As the International AIDS Conference (aka “AIDS 2012”) approaches, it is fitting to consider the meaning of activism in the response to the epidemic. Historically, not only is the conference a venue for sharing scientific findings, program experiences, and policy implications at a huge, global scale (the conference attracts over 25,000 attendees and is broadcast in real time in many electronic forms), but it is also a site for protest and activism. It is typical for AIDS activists from around the world to organize marches in the streets of the host city, demonstrations in the exhibit hall–which have included trashing the booths of pharmaceutical companies–, and disruptions of large, plenary sessions where dignitaries are speaking. The audiences for and objects of these actions are the conference attendees themselves, high-level policy makers, private industry, and, perhaps most importantly, the media, as AIDS activists have at least one gripe with all of these groups (and, like everyone else, are savvy manipulators of the press).
Notwithstanding possible personal discomfort with some of these tactics, everyone involved in the response to AIDS for the past four decades acknowledges the essential role AIDS activists have played as the “moral authority” in the response. In the early years, activists pushed for new and faster drug development to keep people with HIV alive, and clamored for access to and availability of condoms to keep people from transmitting or acquiring infection in the first place.

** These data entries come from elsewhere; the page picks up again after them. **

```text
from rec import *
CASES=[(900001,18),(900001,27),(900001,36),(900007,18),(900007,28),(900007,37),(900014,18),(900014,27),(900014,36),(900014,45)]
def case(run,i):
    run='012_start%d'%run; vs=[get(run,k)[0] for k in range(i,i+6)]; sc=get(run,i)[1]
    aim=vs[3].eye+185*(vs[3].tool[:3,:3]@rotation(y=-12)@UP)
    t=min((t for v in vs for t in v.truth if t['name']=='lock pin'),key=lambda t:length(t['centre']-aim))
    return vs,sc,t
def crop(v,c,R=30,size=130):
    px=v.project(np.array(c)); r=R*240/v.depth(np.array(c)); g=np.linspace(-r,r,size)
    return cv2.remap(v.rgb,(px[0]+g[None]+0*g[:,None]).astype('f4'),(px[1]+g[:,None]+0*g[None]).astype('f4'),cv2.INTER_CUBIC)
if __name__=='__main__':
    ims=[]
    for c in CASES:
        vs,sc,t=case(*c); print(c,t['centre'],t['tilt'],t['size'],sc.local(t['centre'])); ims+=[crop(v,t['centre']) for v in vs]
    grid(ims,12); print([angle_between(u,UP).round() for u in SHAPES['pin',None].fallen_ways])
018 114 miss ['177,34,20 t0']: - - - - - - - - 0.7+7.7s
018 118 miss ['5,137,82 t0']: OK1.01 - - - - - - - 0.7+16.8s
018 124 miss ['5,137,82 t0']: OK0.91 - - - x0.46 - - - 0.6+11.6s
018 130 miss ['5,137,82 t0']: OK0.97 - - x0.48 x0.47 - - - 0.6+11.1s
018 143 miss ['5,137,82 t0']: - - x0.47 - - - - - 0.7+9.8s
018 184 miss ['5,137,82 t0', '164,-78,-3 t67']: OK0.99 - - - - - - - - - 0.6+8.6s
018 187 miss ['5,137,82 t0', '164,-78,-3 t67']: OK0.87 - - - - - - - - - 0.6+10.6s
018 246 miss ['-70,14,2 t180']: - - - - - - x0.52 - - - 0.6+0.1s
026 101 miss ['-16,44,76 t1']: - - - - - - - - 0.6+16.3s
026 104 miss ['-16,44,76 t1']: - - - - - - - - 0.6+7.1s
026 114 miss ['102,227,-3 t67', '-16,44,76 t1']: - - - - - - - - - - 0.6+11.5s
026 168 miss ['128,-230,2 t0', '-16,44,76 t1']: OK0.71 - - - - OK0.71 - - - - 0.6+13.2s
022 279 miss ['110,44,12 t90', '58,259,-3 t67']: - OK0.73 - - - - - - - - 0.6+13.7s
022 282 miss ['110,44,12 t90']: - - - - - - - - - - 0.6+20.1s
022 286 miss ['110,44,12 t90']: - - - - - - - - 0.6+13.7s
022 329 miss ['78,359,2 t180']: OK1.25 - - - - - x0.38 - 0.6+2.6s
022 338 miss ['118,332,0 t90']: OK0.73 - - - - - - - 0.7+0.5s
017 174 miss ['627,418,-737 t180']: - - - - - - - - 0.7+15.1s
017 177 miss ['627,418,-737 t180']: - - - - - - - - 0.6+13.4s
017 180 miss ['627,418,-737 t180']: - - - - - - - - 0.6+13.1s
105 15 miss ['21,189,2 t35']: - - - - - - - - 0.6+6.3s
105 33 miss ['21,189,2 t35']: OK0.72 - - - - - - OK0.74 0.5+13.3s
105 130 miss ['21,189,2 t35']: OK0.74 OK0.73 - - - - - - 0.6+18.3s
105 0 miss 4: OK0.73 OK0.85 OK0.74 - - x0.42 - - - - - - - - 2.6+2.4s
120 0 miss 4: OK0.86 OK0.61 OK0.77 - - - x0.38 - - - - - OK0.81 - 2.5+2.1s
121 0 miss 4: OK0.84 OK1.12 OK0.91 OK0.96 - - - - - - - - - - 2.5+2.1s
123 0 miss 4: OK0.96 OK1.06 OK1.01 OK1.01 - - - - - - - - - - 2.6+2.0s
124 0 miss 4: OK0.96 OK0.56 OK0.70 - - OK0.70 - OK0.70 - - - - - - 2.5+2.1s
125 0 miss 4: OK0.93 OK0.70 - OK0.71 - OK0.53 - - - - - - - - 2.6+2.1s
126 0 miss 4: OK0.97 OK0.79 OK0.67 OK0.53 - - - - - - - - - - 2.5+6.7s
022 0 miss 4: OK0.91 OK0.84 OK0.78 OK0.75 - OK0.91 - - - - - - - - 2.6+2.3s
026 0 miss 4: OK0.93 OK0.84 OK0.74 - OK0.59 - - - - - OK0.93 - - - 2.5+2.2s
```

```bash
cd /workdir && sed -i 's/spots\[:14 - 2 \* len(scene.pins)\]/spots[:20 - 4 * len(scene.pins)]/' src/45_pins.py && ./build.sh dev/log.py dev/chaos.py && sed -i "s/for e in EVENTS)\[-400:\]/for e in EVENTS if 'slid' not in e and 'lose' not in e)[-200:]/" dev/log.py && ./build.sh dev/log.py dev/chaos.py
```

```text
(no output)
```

As additional and more effective modes of treatment and prevention emerged, activists cajoled governments and funders into making them available at lower costs to people around the world. Throughout the decades, AIDS activists also have drawn attention to the social inequalities reflected in the epidemic—with respect to who is disproportionately getting infected and the stigma, discrimination, and human rights violations attendant with vulnerability and infection—and they have held governments and communities accountable for these disparities. This is the classic image of the AIDS activist—a member of a community who joins others in protest and pushes for changes in policy and funding. And there will be thousands of them at AIDS 2012.
But, there will be another group of activists, who often are not thought of in this way, who also will populate AIDS 2012. These are what I call “scientist-activists,” and they generally comprise two groups. The first are those scientists—laboratory, clinical, behavioral, social—who pursue science with clear policy and social change objectives. These are individuals who share many of the perspectives of community activists, and who use their perches in academic and other research establishments to advance science in service to social good—whether that be in the area of HIV treatment, care and support, prevention, or policy. They help make the argument that the response to HIV epidemics should be evidence “informed” (if not “based”), rather than driven by ideological or political agendas or cultural belief systems (I know, these are contested notions, but bear with me for the sake of making a point); and they help provide the evidence itself and present it not only to other scientists, but to decision-makers as well.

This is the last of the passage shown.